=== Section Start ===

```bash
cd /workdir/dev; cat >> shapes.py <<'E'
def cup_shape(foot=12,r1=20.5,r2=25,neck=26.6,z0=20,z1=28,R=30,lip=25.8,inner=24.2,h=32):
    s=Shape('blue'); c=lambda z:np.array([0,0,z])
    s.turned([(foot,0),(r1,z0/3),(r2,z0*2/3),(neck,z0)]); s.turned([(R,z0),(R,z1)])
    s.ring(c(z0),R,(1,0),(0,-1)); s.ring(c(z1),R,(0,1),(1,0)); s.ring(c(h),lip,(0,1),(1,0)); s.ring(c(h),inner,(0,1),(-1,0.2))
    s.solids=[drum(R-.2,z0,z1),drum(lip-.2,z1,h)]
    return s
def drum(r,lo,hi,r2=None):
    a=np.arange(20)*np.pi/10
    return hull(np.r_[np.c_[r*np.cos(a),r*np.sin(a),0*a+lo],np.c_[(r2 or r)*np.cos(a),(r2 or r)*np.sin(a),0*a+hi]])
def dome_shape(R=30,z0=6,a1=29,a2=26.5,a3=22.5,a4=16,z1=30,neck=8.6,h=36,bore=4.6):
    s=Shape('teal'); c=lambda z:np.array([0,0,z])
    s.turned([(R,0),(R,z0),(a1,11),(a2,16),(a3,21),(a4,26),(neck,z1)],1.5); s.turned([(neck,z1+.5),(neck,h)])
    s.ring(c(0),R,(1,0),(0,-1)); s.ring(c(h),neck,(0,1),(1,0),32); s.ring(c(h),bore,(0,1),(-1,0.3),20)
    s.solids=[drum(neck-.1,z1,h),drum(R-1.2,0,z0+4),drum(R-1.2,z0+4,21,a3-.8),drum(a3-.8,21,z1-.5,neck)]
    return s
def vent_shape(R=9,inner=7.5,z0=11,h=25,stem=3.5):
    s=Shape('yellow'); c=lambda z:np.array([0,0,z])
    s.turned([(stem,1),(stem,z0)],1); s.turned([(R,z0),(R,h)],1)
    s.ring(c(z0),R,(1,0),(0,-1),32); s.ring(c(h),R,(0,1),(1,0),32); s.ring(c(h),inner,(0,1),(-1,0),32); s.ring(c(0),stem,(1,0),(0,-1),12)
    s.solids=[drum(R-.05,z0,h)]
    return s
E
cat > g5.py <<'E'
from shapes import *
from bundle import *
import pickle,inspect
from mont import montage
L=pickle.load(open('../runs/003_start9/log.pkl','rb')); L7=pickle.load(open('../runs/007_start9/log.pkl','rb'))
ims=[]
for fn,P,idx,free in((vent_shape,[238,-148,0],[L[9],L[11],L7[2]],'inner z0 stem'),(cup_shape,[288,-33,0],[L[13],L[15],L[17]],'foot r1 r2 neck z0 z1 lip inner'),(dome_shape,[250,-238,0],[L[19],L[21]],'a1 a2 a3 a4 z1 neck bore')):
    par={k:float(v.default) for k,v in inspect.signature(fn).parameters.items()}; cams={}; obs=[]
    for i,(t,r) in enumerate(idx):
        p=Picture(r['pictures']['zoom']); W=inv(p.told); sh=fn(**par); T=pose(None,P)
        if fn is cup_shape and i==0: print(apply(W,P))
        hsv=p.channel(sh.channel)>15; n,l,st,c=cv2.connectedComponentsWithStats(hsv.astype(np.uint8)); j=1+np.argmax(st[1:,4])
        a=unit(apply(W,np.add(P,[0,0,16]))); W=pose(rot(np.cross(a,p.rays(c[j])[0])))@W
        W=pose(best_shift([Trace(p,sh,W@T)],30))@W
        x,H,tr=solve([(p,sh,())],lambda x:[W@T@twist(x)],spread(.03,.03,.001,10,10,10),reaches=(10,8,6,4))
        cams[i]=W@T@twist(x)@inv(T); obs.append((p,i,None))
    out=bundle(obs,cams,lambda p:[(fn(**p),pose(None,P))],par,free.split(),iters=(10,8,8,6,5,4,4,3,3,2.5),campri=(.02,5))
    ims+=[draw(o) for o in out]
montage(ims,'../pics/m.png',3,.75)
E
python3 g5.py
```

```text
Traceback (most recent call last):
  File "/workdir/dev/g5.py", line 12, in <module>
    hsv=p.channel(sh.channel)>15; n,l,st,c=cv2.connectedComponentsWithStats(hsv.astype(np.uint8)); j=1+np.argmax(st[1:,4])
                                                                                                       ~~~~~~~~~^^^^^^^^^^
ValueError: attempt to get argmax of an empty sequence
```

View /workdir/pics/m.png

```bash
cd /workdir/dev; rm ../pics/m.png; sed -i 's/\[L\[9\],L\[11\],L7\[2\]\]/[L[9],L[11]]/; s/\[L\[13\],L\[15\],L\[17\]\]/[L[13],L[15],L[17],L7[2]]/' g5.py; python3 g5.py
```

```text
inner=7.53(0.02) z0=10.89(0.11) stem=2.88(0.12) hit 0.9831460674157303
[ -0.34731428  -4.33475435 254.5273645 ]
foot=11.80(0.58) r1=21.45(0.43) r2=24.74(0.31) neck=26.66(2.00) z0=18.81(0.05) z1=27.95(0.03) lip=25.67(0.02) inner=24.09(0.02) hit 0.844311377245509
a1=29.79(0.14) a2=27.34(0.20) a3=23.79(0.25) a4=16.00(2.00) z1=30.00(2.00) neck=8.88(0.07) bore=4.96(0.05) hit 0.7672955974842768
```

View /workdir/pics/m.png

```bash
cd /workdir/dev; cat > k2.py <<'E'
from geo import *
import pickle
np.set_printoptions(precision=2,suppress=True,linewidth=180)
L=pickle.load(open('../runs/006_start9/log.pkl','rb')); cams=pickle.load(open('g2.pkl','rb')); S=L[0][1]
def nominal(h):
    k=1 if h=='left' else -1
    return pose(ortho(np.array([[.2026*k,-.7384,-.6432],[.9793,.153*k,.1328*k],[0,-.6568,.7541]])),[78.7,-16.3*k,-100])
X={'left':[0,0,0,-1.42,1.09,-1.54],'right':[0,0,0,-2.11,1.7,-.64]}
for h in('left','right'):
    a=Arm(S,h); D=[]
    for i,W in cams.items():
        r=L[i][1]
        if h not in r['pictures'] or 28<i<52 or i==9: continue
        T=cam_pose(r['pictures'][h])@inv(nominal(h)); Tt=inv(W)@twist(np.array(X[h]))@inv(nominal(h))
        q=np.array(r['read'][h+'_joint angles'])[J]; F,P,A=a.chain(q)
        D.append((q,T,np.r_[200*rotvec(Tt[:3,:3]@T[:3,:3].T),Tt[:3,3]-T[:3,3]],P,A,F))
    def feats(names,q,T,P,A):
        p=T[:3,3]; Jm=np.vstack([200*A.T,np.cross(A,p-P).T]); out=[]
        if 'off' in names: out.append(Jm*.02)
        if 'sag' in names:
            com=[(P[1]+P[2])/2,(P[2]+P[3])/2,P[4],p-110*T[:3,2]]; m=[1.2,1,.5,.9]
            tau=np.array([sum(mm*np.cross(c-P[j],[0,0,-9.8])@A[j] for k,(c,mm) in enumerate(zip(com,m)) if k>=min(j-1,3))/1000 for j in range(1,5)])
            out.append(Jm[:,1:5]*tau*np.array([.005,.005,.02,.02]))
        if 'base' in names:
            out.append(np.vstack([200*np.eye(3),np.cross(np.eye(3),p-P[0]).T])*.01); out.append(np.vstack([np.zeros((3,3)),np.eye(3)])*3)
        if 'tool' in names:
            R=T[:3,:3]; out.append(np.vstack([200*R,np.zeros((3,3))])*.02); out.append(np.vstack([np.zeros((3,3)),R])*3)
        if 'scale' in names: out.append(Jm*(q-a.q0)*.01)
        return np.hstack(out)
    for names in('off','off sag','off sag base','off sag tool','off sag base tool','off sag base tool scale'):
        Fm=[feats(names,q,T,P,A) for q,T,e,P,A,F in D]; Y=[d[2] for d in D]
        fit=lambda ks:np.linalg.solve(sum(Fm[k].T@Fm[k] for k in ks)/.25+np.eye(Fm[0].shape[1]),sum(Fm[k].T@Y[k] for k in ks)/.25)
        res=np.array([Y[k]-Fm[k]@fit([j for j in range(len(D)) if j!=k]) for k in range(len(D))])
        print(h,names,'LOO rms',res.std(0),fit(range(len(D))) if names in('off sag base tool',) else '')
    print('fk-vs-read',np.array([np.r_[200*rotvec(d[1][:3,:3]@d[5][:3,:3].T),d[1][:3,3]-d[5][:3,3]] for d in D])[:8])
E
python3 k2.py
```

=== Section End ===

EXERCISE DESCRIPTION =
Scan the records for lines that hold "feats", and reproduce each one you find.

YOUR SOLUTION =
    def feats(names,q,T,P,A):
        Fm=[feats(names,q,T,P,A) for q,T,e,P,A,F in D]; Y=[d[2] for d in D]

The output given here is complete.